The Vice President, Corporate Quality will provide strategic quality and compliance leadership in the GxP* development and implementation of an integrated Quality Management System (QMS) across the Enterprise inclusive of Research & Early Development, Global Drug Development, Global Product and & Supply and Medical Affairs and in support of the product lifecycle.

The QMS must ensure that its effectiveness and efficiency from a performance perspective is managed and continuously improving to maintain compliance to current and evolving global regulatory requirements and regulations and in keeping with external industry trends inclusive or audit, inspection and KPI measurements.

Design and implement internal processes and communication mechanisms to assess emerging global regulatory expectations for impact on the organization and the overall BMS quality management system, to ensure ongoing compliance. Ensure these processes are linked to the broader regulatory policy forums in BMS at the enterprise level. Actively engage with regulators and industry peers in industry associations, working groups, etc. representing BMS strategic initiatives and input.

Key Responsibilities

• Establish a single, integrated Quality Management System across the product lifecycle with a process-centric orientation such that continuous improvement remains central to building and sustaining an effective QMS long term. Build and develop a cross-divisional Global Process Owner Network that will develop and sustain the QMS working collaboratively with senior leaders across R&D, GPS and Commercial.

• In collaboration with the Quality Leadership Team, ensures that measurement systems are in place and actively monitoring for corrective and preventative actions to drive continuous Improvement for the integrated GxP QMS.

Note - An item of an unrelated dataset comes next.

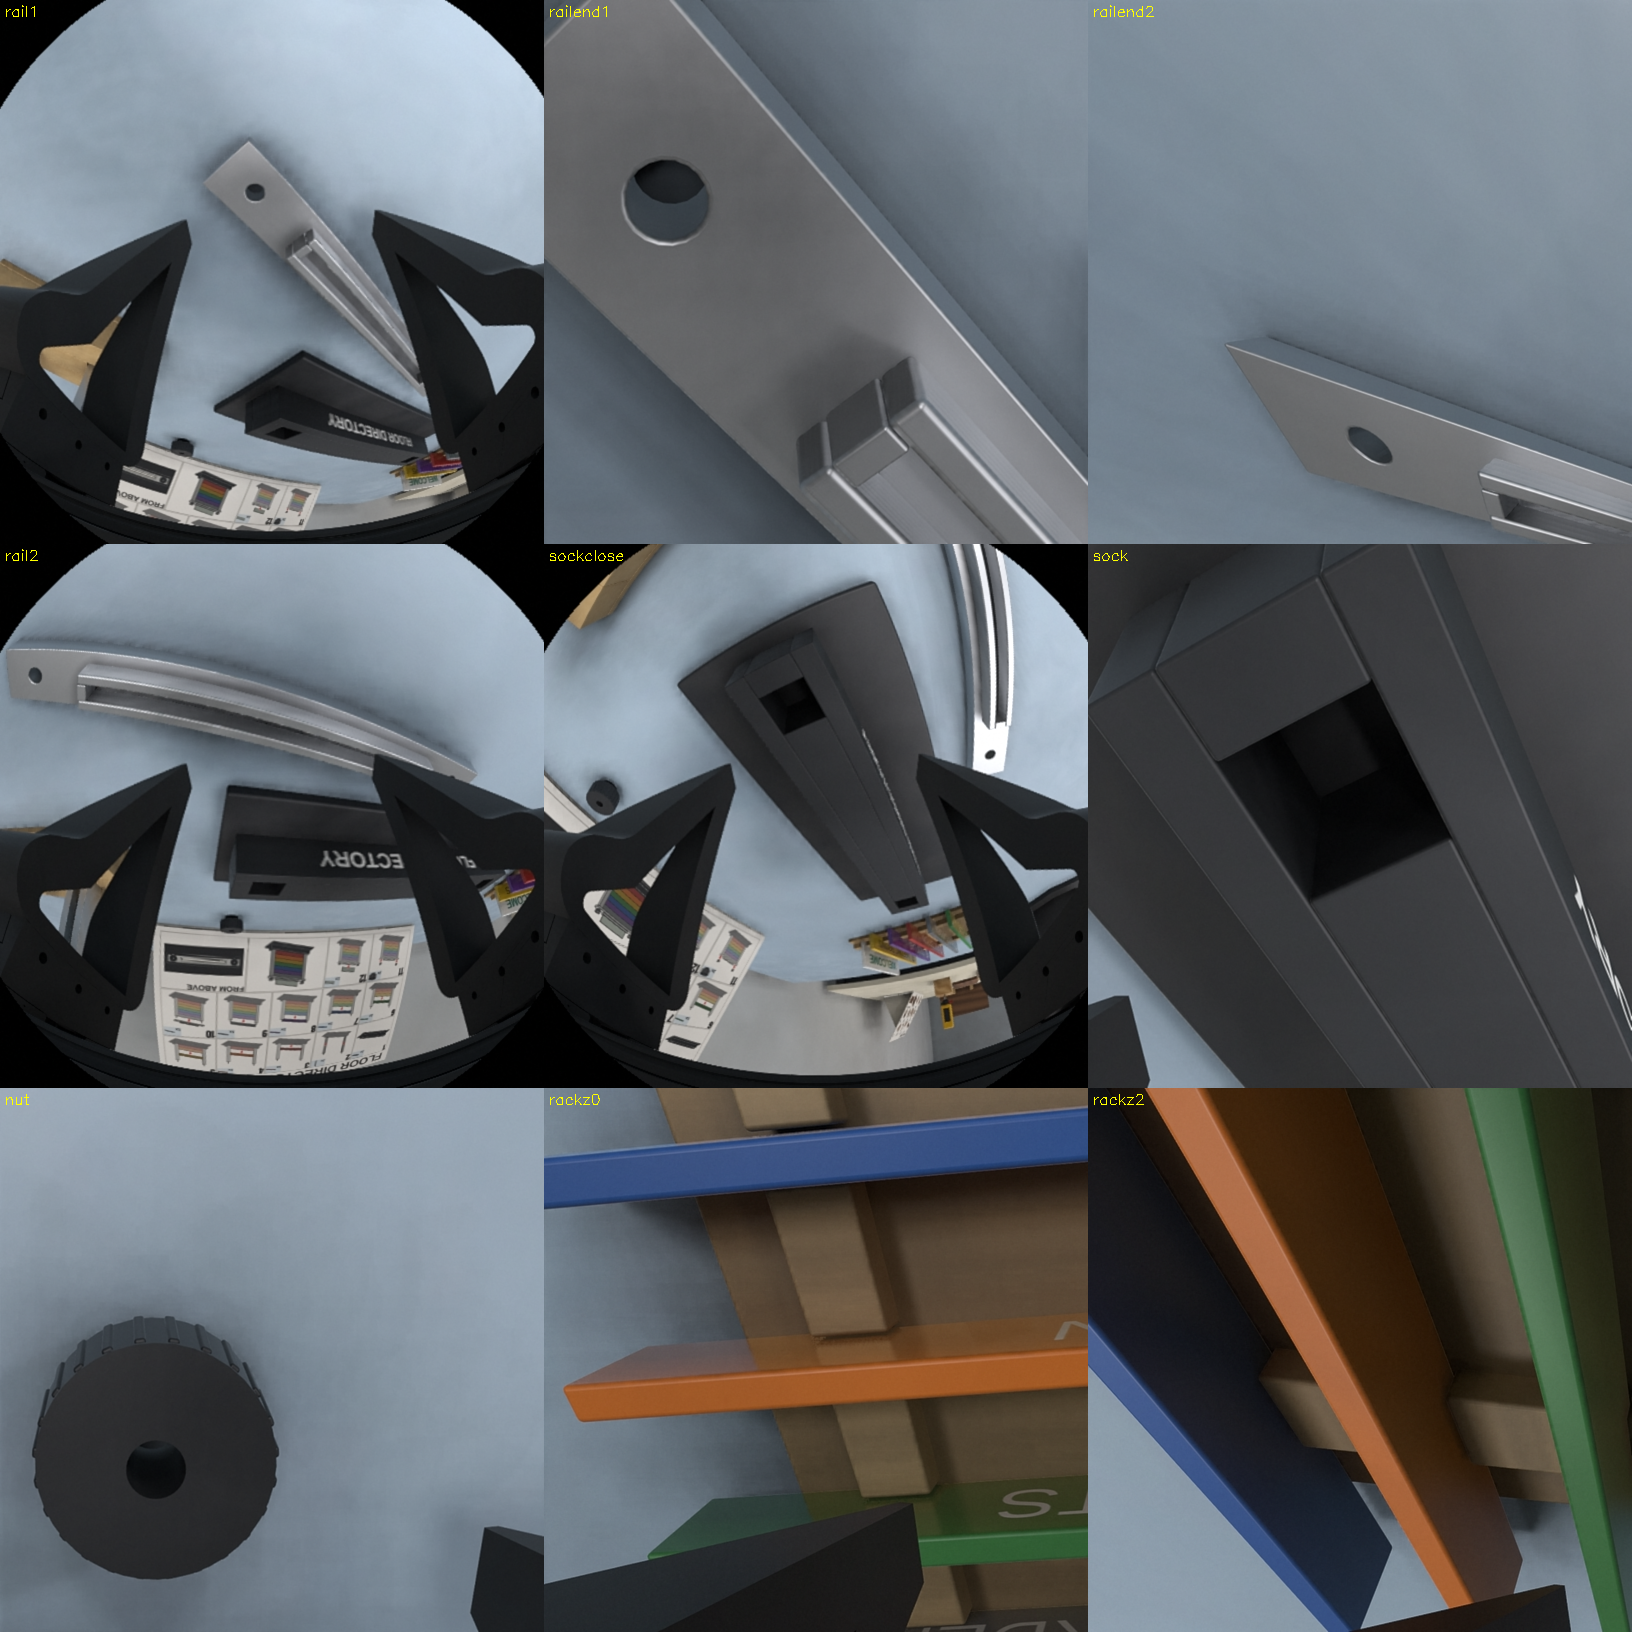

• Communicates effectively and builds cooperative and supportive working relationships across the Divisions and with external partners on quality, compliance and regulatory matter. Interfaces with members of the Divisional Leadership teams and the Quality Leadership Team. Engages and presents to BMSLT, CEO and BoD at the request and direction of CQO.

• Oversees and leads quality and compliance risk management initiatives to minimize risk and potential impact of quality and/or non-compliance events to the company. Builds and deploys Culture of Excellence plans to improve a culture of Quality across BMS.

• Proactive analysis of adherence to QMS through risk based internal audits, monitoring and management of regulatory inspections and assimilation of global metrics and oversight of Quality Councils

• Represents BMS across industry and regulatory QMS forums to drive/leverage best practices, share knowledge and industry/regulatory trends designed to continuously improve the QMS at BMS.

• Chairs the QMS Governance Forum responsible for overseeing the QMS operating model.

Qualifications & Experience

• Minimum of 20+ years of BioPharma experience, with demonstrated experience in R&D and commercial manufacturing including pharmaceutical and biologics experience.

• Extensive knowledge and experience in GxP global regulations necessary for appropriate decision making and representing BMS to regulatory agencies.

• Experience in leading a major quality discipline with GxP quality experience.

• Extensive experience in GLPs, GCPs, GPVP and GMPs (inclusive of medical devices).

• International regulatory experience in GxP environment.

• Previous experience dealing with FDA and other major regulatory agencies.

• Managed a large global operation involving diverse cultures and employees.

• Demonstrated ability to work effectively in a matrix environment and drive results through “influence” as well as direct management.

• In-depth experience in managing large teams, and in providing coaching, development and mentoring to employees.

• Experienced in advanced technology including technology transfer, e.g., R&D to manufacturing and/or between operations.

• Experience with managing a large budget.

• Experience in Computer System Validation, Analytical Methods development/transfer, Quality Systems, Product Quality complaint, combination Products/Device Quality.

• Position may require 20-30% travel on occasion.